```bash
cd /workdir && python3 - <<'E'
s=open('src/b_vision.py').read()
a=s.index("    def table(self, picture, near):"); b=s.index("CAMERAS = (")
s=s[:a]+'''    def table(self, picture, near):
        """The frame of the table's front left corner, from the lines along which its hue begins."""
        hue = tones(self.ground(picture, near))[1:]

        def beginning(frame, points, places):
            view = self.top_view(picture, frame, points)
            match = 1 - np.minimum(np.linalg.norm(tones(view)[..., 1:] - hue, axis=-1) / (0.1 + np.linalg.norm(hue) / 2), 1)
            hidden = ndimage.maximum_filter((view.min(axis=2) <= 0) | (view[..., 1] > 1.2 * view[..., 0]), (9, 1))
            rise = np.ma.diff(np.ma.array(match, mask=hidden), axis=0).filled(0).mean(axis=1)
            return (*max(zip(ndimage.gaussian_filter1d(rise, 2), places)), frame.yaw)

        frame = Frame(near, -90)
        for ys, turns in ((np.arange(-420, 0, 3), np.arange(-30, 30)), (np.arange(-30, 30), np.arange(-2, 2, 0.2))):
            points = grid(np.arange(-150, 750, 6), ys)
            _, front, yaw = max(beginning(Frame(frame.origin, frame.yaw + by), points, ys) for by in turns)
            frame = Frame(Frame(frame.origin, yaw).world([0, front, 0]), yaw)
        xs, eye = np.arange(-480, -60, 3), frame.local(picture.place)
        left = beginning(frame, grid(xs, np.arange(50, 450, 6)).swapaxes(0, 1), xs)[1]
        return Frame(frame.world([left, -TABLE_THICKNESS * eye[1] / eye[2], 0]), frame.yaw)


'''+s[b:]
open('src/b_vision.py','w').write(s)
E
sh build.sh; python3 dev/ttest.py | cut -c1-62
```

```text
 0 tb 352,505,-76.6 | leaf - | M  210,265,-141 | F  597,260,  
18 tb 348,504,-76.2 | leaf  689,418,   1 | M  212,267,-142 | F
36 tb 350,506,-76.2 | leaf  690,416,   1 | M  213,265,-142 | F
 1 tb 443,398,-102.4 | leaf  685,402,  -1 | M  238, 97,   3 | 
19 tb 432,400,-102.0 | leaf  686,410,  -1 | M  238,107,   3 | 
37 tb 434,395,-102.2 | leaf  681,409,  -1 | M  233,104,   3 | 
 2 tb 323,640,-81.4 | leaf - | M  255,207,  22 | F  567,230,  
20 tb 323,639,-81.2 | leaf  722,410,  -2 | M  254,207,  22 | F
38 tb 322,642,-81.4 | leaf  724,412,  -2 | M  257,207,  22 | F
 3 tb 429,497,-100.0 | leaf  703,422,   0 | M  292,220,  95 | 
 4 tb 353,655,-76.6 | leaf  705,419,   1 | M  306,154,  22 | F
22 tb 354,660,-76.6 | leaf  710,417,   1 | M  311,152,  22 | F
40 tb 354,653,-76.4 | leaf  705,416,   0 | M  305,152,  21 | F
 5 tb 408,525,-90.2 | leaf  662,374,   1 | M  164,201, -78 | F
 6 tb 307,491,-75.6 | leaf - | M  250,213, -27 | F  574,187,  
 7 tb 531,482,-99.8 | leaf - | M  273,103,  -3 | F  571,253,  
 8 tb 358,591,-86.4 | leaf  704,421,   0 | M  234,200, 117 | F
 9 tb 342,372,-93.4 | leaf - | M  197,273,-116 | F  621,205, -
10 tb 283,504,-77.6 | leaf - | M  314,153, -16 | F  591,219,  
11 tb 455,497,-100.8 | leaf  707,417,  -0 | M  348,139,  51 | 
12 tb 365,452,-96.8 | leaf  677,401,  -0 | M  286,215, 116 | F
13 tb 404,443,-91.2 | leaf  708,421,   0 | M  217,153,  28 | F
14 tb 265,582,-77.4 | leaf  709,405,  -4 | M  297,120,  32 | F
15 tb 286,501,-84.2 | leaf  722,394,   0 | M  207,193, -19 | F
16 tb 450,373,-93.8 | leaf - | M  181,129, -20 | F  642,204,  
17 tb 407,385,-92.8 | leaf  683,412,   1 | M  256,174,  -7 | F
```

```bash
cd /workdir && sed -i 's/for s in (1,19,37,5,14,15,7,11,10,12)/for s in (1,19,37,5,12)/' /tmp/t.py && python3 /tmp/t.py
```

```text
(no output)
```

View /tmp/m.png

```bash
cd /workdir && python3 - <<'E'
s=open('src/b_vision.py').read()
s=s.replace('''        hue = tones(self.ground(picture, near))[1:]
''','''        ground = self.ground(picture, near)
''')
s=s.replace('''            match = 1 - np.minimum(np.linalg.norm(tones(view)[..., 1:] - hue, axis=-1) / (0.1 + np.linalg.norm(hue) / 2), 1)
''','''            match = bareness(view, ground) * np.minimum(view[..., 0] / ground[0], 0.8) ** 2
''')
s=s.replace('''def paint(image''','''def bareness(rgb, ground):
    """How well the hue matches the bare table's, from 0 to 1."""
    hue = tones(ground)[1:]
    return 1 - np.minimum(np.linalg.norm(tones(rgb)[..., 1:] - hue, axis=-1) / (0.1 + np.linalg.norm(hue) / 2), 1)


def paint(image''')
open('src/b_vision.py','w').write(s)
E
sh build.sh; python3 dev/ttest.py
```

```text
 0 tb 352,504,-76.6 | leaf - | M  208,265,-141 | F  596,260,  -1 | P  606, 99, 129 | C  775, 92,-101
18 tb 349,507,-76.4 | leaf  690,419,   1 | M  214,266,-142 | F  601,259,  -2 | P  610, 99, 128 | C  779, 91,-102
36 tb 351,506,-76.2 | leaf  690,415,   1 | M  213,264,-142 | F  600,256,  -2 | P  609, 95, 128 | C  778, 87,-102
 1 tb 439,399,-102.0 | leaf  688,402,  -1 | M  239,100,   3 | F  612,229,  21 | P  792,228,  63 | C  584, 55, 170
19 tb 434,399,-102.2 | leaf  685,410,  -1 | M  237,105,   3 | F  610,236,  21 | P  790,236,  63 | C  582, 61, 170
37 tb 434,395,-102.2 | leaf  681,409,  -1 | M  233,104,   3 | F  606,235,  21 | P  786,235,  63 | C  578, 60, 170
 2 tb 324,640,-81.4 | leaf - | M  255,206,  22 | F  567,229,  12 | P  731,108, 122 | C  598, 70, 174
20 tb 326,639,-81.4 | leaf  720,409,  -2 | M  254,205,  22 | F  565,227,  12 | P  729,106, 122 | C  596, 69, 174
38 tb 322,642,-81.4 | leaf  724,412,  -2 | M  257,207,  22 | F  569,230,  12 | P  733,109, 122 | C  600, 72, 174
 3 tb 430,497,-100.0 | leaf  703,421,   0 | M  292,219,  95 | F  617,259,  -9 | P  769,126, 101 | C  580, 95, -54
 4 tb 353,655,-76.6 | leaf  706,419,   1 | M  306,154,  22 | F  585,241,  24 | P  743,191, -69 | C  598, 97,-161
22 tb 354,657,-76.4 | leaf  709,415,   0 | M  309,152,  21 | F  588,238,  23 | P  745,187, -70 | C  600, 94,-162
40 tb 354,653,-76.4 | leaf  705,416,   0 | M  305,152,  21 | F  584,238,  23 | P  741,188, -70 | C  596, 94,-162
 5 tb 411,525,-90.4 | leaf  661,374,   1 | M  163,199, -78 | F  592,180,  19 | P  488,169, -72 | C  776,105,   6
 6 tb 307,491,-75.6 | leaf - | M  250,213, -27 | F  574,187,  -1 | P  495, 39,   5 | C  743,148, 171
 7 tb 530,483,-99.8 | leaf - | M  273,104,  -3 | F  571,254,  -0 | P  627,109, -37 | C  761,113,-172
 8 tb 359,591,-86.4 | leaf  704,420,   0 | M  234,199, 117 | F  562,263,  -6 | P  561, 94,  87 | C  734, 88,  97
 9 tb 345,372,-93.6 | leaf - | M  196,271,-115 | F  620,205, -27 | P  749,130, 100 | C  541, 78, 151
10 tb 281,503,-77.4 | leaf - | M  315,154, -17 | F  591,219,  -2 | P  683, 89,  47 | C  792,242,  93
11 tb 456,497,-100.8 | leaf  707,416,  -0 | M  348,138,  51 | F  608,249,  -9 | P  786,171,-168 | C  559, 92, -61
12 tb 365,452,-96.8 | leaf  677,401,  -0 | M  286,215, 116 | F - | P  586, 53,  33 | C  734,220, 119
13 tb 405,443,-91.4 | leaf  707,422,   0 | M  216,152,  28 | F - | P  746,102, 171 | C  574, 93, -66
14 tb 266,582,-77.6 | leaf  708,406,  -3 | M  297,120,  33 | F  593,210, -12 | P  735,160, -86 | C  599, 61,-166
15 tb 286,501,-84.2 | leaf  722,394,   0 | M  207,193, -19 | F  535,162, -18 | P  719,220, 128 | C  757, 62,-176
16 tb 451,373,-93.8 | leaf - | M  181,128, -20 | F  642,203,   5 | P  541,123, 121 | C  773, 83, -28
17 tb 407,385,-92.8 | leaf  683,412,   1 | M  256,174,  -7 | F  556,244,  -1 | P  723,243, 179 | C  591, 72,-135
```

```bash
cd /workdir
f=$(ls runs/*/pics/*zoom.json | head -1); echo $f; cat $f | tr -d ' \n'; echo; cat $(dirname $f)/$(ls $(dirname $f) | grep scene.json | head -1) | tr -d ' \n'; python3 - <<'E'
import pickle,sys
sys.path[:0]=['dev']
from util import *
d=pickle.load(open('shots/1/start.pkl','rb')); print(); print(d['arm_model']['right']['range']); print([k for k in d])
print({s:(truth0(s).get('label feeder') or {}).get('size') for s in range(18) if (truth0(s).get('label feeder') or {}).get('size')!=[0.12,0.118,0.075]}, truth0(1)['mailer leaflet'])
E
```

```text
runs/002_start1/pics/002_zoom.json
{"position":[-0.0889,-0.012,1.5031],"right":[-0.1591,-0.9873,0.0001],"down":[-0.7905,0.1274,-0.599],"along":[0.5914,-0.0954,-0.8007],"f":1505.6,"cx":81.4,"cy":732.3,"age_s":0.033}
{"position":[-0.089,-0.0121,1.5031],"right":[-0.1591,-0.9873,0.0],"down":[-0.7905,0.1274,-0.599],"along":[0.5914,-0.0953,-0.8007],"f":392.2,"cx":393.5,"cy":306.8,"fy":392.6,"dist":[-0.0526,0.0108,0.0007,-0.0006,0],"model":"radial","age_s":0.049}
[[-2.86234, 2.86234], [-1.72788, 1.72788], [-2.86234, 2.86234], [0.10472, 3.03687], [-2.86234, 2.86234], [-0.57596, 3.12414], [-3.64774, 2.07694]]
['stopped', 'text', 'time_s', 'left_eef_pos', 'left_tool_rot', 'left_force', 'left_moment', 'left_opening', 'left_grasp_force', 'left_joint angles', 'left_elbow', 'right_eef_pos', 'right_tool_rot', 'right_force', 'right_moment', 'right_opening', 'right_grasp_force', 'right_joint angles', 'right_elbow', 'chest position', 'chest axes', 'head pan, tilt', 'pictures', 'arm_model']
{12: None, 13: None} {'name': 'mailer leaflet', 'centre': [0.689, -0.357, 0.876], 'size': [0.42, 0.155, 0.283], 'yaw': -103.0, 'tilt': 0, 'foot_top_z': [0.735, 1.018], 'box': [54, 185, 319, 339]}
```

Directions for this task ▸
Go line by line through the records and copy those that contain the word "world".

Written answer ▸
            frame = Frame(Frame(frame.origin, yaw).world([0, front, 0]), yaw)
        return Frame(frame.world([left, -TABLE_THICKNESS * eye[1] / eye[2], 0]), frame.yaw)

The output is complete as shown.